The existing legal order and statutory labor law provisions explicitly prohibit waivers of statutory minimum holiday through general clauses in judicial settlements. These rules exist to protect employees and are binding on all labor courts.
The Federal Labor Court (BAG) further clarified that neither the statutory entitlement to paid vacation nor a future entitlement to compensation for the statutory minimum vacation arising upon termination of the employment relationship can be excluded or restricted in advance – not even by a court settlement. This applies even if it is already certain at the time of concluding the court settlement that the employee can no longer take their statutory minimum vacation due to illness.
According to Article 7(2) of Directive 2003/88/EC of the European Parliament and of the Council of 4 November 2003 concerning certain aspects of the organization of working time, paid minimum leave may not be replaced by a financial compensation, except in the case of termination of the employment relationship. In an existing employment relationship, the employee may not waive their paid leave, even against payment of financial compensation, according to the BAG.
Obviously unlawful regulation
The court also stated that the employee does not act against the principles of good faith if they rely on the invalidity of the provision agreed upon in the court settlement. The employer must not rely on the existence of an obviously unlawful provision.
The ruling clarifies that the statutory minimum vacation is an indispensable protective norm. It must not be restricted, disposed of, or “compensated” to the detriment of the employee by contractual provisions – neither by settlement agreements, termination agreements, nor other arrangements – as long as the employment relationship still exists. General release clauses such as “vacation claims are granted in kind” or “all claims are settled” are ineffective if they also cover the statutory minimum vacation. Employers must therefore use clear and differentiated wording in termination settlements and termination agreements, as unclear regulations can lead to uncertainties regarding the entitlement to vacation compensation.
Vacation payment
Vacation payment is generally only permitted under German labor law in exceptional cases. According to the Federal Vacation Act (BUrlG), vacation must be granted in kind, that is, by actual release from work. A payment in lieu of vacation entitlement is only permissible if the employment relationship ends and the employee can no longer take their vacation. In such a case, a claim to vacation compensation arises, based on the average earnings of the last 13 weeks before termination of the employment relationship. The Federal Labor Court (BAG) has made clear in numerous decisions that payment during an ongoing employment relationship is not possible. Employers and employees should therefore clarify early on how to handle outstanding vacation claims to avoid later disputes. The BAG’s jurisprudence ensures that legal requirements for vacation compensation are consistently observed and employee protection is maintained.
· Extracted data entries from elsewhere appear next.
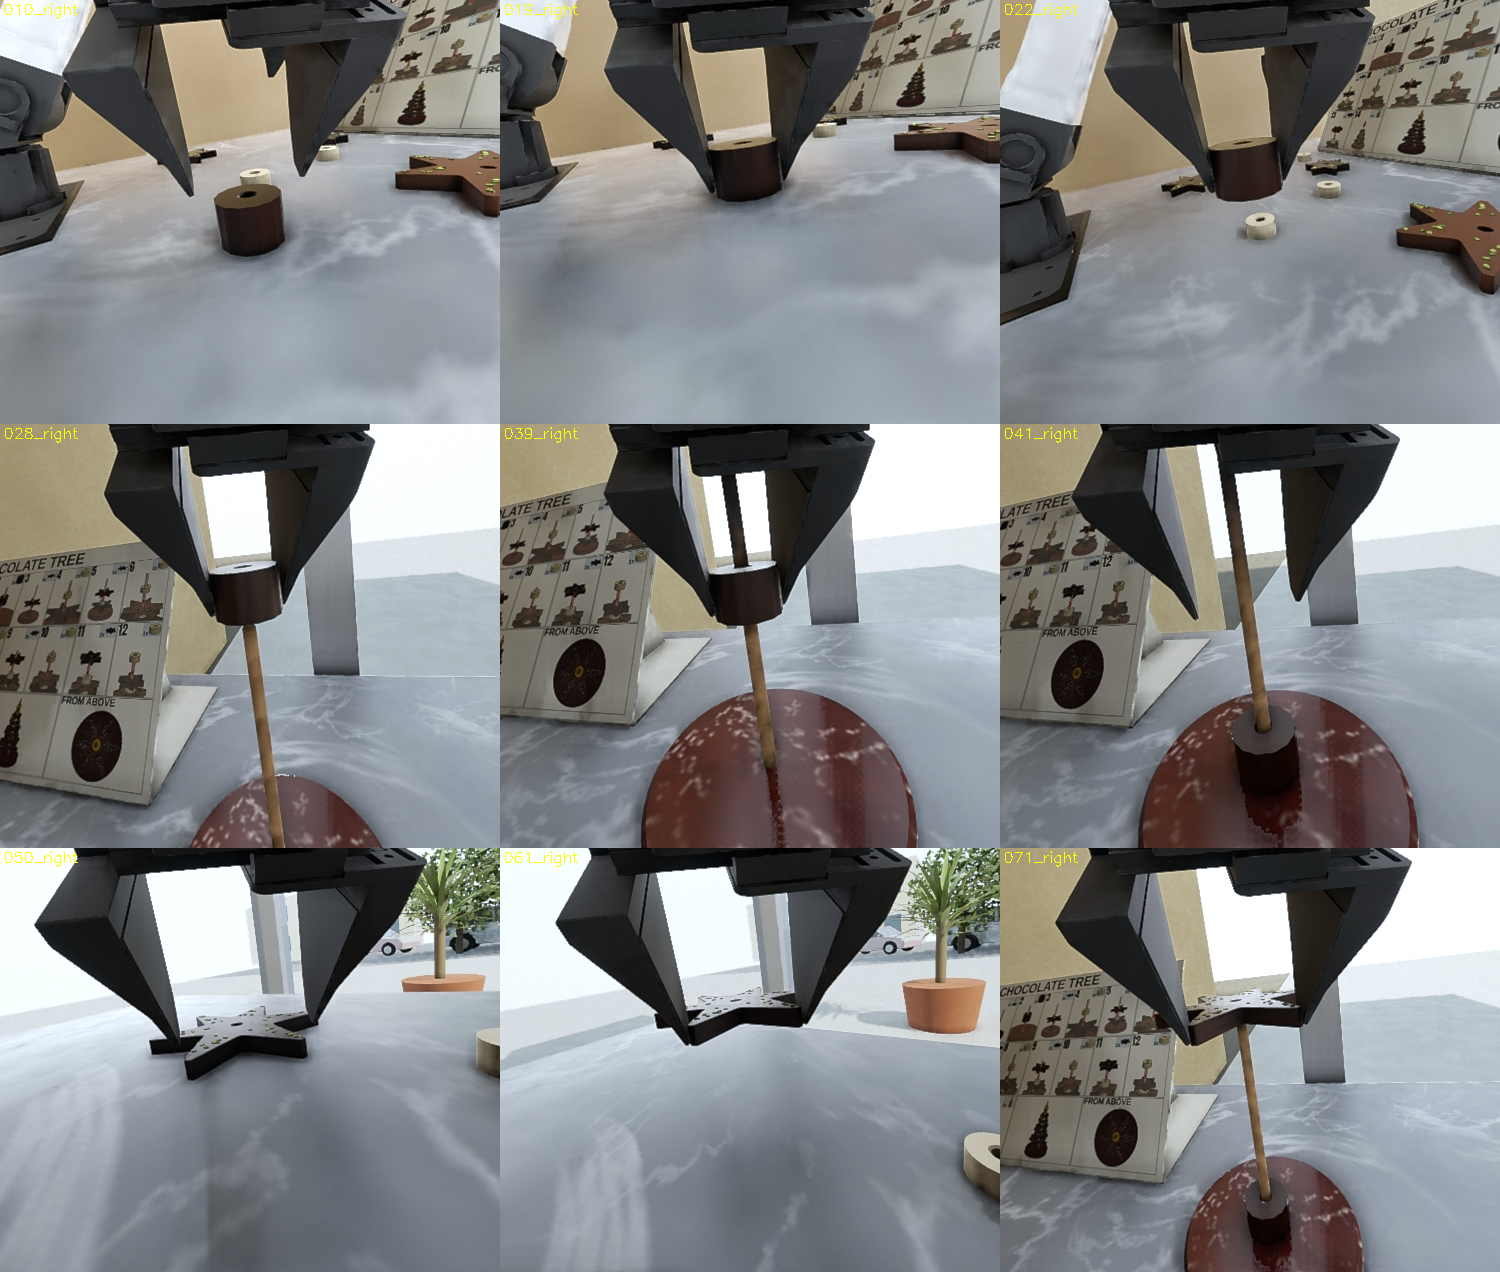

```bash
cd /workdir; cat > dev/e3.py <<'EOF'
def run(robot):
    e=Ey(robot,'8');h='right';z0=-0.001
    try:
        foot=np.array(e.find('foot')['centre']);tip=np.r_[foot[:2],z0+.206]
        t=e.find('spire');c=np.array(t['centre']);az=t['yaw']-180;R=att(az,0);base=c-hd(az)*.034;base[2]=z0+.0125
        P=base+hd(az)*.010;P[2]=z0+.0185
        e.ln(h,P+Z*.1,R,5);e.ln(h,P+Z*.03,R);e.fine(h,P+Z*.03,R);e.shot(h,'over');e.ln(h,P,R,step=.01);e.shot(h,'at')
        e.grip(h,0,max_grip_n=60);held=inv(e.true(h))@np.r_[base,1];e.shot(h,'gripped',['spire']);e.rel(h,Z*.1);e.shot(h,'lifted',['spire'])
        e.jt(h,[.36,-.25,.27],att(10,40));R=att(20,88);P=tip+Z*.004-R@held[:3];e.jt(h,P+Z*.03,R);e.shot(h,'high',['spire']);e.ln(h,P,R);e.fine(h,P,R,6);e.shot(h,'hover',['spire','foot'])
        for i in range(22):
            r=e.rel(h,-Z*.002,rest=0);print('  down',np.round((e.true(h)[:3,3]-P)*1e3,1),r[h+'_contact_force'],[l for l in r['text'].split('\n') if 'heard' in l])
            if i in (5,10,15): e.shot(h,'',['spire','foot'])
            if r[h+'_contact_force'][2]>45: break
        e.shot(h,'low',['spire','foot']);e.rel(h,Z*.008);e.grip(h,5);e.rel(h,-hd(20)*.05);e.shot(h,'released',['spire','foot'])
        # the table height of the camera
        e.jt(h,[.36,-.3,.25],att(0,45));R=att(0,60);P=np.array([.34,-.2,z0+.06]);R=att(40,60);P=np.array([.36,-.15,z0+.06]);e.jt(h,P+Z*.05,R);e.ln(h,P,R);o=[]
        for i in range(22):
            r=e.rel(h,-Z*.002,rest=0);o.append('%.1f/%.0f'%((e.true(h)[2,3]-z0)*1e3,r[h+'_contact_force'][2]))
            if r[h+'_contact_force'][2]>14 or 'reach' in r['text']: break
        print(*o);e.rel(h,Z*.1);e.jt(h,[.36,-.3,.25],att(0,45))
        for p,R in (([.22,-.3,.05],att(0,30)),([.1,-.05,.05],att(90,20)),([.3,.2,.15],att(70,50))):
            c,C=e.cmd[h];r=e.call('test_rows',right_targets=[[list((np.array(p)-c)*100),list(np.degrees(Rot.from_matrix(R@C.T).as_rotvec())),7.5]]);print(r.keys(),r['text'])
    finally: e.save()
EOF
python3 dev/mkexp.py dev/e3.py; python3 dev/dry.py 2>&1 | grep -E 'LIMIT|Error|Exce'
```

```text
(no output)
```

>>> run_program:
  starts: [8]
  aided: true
No protection by court settlement
Every agreement should clearly state that the minimum vacation has either already been granted or will be properly compensated after termination, as these risks especially exist upon termination of employment relationships. Otherwise, there is a risk that employees will later successfully sue for vacation compensation, and employers will have to bear compensation, interest, and legal costs. Even a court settlement does not provide protection, as the BAG ruling demonstrates.